Adding an immunotherapy drug to standard treatment increases median survival by 41% in women with metastatic or recurrent cervical cancer, according to an international clinical trial led by the Vall d’Hebron Oncology Institute (VHIO). The results of the trial, which are presented today in the journal The Lancet, are destined to change treatment protocols for this type of cancer, say the authors of the research.

Cervical cancer, caused in most cases by the papilloma virus, causes about 700 deaths a year in Spain, and the number of new annual diagnoses exceeds 2,300. Although papilloma vaccination is reducing its incidence, it is still the fourth leading cause of death in women globally, with 342,000 deaths and 604,000 new diagnoses annually.

The standard treatment for patients with metastatic or recurrent disease consists of combining two drugs, reports Ana Oaknin, specialist in gynecological tumors at the VHIO and principal investigator of the clinical trial. One of the drugs is a chemotherapy that destroys cancer cells. The other is an antiangiogenic that inhibits the growth of blood vessels and thus reduces the arrival of nutrients to the tumor.

The clinical trial, in which 410 patients from Europe, the United States and Japan have participated, has evaluated the effectiveness and safety of adding a third drug to the standard treatment. Specifically, atezolizumab, which makes it easier for T cells of the immune system to recognize and attack cancer cells.

The average survival in this group of patients who initially had a poor prognosis was 22.8 months with standard treatment and increased to 32.1 months with the combination of three drugs, which represents an increase of 41% It has also increased how long the cancer has been without progression, from 10.4 to 13.7 months on average, or a 32% increase.

Serious side effects affected a similar percentage of patients in both groups. Mild side effects, which have included fever, diarrhea, joint pain and rash, have been more common with the three-drug combination.

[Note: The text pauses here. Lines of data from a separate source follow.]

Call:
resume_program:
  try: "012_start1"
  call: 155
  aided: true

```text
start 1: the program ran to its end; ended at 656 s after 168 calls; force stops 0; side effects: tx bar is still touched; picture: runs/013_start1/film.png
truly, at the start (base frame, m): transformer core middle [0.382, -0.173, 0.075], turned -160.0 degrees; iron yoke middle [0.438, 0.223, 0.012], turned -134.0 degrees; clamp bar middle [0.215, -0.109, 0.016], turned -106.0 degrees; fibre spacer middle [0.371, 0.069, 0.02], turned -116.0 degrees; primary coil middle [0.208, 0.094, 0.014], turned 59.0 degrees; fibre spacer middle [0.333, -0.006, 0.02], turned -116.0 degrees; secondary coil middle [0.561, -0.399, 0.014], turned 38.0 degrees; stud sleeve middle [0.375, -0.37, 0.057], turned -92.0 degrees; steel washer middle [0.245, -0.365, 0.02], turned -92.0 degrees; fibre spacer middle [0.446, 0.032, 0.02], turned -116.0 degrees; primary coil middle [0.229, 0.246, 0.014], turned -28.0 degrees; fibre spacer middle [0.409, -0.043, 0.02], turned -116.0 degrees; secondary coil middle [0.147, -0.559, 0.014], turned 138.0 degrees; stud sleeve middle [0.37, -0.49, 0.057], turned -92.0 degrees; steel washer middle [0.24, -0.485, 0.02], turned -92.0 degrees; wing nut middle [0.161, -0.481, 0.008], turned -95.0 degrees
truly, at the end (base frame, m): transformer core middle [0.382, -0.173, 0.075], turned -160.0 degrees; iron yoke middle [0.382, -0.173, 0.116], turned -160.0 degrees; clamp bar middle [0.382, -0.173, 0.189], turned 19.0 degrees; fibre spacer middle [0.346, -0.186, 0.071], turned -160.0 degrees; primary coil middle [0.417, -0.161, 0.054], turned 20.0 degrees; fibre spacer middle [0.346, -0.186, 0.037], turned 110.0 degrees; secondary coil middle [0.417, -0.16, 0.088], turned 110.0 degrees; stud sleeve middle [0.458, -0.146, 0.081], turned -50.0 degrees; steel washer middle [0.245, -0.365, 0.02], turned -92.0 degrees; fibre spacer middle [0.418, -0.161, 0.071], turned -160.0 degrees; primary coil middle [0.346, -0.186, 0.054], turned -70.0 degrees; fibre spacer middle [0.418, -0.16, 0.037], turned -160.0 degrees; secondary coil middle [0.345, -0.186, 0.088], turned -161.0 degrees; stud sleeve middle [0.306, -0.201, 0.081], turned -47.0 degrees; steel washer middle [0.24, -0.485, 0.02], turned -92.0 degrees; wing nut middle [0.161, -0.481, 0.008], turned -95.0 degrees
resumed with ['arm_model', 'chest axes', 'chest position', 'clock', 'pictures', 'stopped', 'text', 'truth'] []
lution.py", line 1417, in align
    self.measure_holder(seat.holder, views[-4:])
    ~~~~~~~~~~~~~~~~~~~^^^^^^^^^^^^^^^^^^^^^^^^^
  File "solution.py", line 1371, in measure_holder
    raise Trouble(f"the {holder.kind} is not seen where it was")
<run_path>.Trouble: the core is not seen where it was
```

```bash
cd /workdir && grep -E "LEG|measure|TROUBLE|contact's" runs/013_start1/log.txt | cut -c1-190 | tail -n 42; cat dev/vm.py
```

Two previous clinical trials had studied the benefits of other immunotherapy drugs in cervical cancer patients with positive results. But they were designed before treatment protocols incorporated bevacizumab to be able to inhibit the growth of blood vessels in the tumor. The study presented today in The Lancet is the first to analyze what immunotherapy brings compared to the current standard treatment.

After the publication of these results, “we hope that the European Medicines Agency and the US FDA will approve this treatment in the coming months, and that it will become the first-line treatment for patients with metastatic cervical cancer or appellant”, declares Ana Oaknin.

Looking to the future, there are ongoing clinical trials to evaluate the effectiveness of immunotherapy in the earliest stages of cervical cancer. “If it is effective in patients with metastasis or recurrent cancer, we hope that it will also be effective in other stages, but we have to prove it”, says the VHIO oncologist. In this way, the percentage of patients in whom the disease progresses could be reduced.